Conor Allyn kembali produksi sebuah film yang mengangkat budaya dan perjuangan Indonesia, setelah sebelumnya berhasil dengan trilogi garuda; Merah Putih (2009), Darah Garuda (2010), dan Hati Merdeka (2011). Bedanya kali ini Conor angkat genre action di Film Java Heat.
Conor Allyn kembali produksi sebuah film yang mengangkat budaya dan perjuangan Indonesia, setelah sebelumnya berhasil dengan trilogi garuda; Merah Putih (2009), Darah Garuda (2010), dan Hati Merdeka (2011).
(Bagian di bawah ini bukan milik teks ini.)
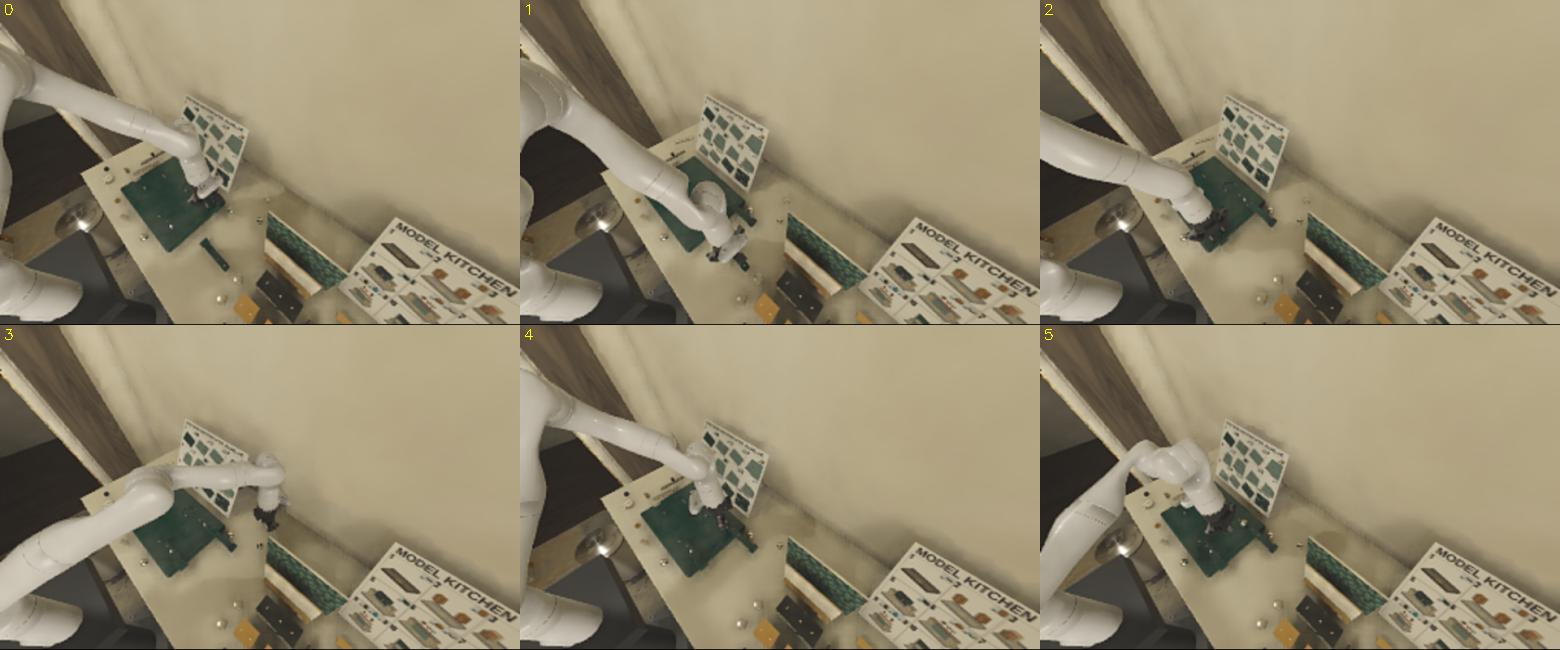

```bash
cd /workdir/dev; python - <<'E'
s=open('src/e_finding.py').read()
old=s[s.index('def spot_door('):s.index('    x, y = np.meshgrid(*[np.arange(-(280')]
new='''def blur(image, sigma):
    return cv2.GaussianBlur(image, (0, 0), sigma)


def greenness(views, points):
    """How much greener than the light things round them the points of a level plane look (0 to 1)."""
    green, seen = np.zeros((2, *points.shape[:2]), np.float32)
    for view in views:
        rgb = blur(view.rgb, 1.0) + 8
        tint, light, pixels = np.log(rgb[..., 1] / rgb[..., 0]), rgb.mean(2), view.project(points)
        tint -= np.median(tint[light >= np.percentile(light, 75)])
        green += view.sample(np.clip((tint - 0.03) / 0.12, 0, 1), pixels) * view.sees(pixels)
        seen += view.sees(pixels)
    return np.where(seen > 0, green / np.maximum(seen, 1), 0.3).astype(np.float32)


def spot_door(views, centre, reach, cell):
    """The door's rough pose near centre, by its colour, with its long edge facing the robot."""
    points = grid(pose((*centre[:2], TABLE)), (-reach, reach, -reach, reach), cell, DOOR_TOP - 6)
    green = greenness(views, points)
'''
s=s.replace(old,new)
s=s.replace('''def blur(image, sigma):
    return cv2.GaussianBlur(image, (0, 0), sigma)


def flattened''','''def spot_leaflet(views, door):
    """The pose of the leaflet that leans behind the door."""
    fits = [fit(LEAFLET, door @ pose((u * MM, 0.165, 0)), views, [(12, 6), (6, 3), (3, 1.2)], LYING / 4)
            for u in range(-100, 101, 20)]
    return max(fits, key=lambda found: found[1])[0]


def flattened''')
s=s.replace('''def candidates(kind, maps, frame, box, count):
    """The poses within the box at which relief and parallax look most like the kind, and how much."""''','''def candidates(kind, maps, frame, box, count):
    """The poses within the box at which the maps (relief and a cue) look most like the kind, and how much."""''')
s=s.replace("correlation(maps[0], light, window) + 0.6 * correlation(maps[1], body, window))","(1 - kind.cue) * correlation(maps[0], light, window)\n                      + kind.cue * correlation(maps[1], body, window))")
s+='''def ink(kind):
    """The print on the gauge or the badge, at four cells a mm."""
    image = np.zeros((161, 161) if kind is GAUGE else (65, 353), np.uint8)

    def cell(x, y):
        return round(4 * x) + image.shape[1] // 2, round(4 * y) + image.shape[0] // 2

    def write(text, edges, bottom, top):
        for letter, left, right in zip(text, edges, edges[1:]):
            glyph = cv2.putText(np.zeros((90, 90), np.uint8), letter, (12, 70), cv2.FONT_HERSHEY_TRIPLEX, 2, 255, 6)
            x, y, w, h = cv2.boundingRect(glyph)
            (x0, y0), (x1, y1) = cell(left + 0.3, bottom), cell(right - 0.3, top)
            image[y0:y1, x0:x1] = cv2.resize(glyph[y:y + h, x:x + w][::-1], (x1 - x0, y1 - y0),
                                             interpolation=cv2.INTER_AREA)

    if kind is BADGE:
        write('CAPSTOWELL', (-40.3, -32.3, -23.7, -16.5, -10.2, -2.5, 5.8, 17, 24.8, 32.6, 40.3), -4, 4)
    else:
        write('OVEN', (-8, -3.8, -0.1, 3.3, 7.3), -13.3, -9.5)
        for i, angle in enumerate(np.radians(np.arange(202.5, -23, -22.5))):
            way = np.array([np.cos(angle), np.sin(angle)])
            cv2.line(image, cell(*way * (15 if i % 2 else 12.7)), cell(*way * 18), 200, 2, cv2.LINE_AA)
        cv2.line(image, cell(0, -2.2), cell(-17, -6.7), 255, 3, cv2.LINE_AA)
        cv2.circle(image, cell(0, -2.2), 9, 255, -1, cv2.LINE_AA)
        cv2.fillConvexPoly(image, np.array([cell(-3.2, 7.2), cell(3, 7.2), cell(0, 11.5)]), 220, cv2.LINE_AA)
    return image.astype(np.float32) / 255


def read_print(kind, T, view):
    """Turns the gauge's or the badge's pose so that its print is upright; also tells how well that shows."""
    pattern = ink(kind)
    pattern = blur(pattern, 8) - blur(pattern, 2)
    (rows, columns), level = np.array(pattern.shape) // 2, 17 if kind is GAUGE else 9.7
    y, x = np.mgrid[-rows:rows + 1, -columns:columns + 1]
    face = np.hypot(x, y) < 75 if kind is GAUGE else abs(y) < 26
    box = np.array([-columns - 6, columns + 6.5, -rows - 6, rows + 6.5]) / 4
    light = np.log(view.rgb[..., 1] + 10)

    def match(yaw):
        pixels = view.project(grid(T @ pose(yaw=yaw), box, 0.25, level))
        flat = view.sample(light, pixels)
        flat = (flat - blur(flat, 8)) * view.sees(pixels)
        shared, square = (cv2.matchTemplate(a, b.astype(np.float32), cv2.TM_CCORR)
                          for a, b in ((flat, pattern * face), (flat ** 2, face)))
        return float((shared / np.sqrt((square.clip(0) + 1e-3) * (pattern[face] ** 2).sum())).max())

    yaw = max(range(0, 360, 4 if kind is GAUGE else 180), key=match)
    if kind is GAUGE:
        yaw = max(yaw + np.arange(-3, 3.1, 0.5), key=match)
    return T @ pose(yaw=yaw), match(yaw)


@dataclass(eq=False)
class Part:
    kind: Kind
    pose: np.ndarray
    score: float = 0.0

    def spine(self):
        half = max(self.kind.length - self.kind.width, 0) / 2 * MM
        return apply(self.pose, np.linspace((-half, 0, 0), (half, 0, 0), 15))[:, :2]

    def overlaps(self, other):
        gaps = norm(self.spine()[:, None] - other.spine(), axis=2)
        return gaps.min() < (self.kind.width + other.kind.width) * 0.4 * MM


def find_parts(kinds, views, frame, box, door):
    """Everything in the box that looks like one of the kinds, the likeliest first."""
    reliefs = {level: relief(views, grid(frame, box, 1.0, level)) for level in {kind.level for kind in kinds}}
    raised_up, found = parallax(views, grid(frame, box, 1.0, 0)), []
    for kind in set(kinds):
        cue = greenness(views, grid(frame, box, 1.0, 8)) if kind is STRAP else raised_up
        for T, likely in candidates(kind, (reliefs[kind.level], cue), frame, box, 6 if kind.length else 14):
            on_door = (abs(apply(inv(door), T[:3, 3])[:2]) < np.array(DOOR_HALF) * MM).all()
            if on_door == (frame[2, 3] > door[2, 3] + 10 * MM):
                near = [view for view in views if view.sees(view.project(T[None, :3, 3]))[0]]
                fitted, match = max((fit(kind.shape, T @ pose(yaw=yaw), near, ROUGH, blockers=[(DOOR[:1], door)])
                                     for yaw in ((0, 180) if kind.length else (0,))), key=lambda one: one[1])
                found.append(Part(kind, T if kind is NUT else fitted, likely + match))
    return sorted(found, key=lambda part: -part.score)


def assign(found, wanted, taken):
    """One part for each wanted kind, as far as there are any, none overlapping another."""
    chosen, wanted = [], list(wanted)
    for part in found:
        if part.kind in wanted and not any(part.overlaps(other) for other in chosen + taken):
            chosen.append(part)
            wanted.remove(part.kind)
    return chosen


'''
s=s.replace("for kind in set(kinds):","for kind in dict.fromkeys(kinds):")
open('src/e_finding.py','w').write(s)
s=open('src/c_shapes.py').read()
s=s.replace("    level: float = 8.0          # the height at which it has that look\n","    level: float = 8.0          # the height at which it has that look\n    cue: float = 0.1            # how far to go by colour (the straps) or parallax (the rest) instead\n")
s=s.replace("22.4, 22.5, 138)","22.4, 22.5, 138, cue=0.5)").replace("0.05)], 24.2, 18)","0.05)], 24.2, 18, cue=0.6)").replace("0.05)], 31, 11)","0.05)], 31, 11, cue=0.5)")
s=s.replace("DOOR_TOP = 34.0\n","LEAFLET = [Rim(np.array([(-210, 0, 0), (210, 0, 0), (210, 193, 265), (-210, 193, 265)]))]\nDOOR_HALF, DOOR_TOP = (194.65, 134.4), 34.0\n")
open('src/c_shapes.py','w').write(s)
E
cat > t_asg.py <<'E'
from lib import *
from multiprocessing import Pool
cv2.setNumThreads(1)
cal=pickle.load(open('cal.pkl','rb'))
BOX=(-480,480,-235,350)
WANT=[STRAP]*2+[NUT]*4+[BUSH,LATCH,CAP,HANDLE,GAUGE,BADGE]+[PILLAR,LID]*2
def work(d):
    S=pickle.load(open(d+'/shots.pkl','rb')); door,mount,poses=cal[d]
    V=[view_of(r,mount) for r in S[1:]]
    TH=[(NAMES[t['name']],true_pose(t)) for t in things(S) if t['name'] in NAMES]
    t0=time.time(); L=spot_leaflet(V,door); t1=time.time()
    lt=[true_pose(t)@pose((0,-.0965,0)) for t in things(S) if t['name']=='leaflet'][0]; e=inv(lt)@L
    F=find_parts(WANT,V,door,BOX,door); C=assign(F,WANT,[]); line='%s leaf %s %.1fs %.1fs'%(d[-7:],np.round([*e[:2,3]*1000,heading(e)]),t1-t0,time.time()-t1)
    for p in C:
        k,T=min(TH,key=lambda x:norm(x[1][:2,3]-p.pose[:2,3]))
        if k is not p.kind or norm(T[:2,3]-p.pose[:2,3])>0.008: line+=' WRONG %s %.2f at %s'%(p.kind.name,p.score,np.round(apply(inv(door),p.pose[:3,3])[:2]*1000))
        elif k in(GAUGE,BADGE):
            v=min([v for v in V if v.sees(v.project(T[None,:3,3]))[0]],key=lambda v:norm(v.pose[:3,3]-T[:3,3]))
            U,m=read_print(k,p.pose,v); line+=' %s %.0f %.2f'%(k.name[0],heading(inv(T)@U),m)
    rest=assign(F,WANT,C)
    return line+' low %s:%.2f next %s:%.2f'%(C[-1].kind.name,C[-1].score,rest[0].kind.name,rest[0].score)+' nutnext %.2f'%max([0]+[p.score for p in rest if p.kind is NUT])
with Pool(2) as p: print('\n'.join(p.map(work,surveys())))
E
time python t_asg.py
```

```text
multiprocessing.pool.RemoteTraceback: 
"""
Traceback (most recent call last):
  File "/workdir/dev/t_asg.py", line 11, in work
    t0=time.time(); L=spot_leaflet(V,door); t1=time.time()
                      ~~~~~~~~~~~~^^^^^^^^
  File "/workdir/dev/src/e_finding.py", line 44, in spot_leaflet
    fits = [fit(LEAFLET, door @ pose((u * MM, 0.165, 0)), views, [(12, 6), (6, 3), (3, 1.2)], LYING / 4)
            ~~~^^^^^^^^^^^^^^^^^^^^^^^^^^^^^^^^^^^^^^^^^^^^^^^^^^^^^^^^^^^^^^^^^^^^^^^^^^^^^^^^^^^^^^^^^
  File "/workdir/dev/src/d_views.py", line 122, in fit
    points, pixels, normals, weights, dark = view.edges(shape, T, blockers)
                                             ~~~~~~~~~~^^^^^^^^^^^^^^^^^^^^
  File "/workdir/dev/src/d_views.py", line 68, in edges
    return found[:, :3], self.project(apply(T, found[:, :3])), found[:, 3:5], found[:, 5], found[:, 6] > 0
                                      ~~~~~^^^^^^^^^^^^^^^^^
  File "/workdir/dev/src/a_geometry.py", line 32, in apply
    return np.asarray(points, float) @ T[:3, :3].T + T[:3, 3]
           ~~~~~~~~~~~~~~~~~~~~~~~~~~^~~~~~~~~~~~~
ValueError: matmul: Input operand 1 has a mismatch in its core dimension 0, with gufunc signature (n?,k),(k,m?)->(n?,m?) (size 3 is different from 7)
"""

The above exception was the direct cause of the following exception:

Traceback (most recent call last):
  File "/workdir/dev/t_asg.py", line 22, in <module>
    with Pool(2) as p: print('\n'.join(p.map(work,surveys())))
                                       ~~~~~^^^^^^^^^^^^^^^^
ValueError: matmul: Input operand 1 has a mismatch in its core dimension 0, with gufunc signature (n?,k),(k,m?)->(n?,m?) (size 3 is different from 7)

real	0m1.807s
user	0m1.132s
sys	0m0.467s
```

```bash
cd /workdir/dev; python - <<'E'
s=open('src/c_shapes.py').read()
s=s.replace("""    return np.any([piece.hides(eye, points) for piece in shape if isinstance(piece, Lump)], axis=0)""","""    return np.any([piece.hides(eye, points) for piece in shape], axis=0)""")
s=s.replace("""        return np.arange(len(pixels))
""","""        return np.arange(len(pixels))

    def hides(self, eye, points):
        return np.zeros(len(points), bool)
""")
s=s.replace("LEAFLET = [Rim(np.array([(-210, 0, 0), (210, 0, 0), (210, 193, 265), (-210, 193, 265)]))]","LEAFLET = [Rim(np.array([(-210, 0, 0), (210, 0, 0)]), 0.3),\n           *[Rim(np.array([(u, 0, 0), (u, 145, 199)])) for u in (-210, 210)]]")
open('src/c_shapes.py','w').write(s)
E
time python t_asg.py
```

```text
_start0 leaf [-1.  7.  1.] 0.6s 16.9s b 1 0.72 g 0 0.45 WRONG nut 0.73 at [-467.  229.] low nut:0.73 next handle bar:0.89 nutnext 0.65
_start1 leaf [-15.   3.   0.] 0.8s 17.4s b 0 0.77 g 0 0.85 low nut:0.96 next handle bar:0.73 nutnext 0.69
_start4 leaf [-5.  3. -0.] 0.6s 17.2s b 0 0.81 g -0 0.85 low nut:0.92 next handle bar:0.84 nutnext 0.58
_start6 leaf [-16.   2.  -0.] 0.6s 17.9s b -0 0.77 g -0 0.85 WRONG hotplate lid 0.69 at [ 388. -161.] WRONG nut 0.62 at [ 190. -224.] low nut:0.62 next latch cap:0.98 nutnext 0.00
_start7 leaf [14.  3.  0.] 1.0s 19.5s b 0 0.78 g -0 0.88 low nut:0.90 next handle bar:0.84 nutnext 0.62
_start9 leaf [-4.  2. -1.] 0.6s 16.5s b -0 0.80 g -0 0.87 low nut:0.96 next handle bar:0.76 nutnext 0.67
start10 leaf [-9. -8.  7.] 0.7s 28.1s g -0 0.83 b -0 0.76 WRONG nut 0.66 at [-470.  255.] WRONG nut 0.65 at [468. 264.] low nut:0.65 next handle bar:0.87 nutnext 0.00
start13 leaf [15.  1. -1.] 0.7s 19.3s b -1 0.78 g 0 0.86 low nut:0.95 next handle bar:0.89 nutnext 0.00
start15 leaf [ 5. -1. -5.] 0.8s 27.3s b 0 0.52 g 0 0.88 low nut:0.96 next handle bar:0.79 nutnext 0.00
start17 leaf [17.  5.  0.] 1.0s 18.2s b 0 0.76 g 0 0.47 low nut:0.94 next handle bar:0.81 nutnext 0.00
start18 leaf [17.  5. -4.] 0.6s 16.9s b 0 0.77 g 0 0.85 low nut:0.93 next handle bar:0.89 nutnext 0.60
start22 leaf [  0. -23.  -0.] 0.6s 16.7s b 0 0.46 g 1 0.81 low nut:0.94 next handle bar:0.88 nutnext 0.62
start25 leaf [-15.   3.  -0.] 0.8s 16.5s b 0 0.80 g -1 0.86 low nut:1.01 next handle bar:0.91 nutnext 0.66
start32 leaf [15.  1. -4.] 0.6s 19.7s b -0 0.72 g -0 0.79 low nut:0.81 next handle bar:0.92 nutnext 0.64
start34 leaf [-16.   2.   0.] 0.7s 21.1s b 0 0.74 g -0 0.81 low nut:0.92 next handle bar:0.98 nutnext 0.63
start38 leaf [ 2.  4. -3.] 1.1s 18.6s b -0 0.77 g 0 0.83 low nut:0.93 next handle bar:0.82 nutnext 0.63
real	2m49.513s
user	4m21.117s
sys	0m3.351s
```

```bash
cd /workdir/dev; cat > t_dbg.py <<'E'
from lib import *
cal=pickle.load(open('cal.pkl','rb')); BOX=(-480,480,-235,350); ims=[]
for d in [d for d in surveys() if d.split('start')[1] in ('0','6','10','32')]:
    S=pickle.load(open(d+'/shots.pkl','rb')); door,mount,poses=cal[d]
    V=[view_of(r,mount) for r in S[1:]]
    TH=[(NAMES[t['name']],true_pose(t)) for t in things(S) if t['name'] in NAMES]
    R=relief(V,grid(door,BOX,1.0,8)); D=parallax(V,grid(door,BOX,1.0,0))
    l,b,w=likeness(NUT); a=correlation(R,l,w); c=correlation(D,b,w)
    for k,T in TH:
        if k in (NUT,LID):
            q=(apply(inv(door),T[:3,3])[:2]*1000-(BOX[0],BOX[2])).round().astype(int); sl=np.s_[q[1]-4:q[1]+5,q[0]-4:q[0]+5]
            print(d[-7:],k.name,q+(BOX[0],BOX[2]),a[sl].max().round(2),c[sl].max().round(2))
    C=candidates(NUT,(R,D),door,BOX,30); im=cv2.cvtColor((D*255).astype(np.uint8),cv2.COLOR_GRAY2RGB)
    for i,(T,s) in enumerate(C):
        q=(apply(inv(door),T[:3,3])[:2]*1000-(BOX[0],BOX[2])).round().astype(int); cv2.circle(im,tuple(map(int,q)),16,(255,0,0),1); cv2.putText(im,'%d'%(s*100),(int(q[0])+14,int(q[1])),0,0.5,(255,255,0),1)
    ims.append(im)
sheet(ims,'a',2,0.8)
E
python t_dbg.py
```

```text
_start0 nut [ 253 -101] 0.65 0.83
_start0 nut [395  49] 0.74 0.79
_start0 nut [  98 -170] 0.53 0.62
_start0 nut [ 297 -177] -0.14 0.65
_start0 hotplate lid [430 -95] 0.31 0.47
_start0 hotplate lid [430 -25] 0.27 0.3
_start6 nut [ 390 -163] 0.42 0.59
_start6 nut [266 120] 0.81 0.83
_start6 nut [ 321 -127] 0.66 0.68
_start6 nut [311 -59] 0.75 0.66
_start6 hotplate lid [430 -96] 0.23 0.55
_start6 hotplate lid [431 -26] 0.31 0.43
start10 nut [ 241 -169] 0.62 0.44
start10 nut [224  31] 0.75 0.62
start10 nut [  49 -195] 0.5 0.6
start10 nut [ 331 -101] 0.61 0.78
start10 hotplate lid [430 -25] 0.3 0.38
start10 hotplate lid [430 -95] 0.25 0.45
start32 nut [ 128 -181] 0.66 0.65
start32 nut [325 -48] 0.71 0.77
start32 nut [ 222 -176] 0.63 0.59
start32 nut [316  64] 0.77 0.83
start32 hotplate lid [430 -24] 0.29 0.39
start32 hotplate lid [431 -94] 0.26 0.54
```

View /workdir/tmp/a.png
Bedanya kali ini Conor angkat genre action di Film Java Heat.
sumber: istimewa |
Kali ini Conor ceritakan perjuangan seorang Letnan dari Kepolisian Republik
Indonesia yang tergabung dalam Detasemen Khusuh (densus) 88 anti teror, seorang
Letnan bernama Hashim, (diperankan oleh Ario Bayu) yang berusaha menguak siapa
pelaku teror bom disebuah upacara adat di Keraton Yogyakarta. Dibantu oleh
seorang letnan dari marinir USA, Jake Travers (diperankan oleh Kellan Lutz).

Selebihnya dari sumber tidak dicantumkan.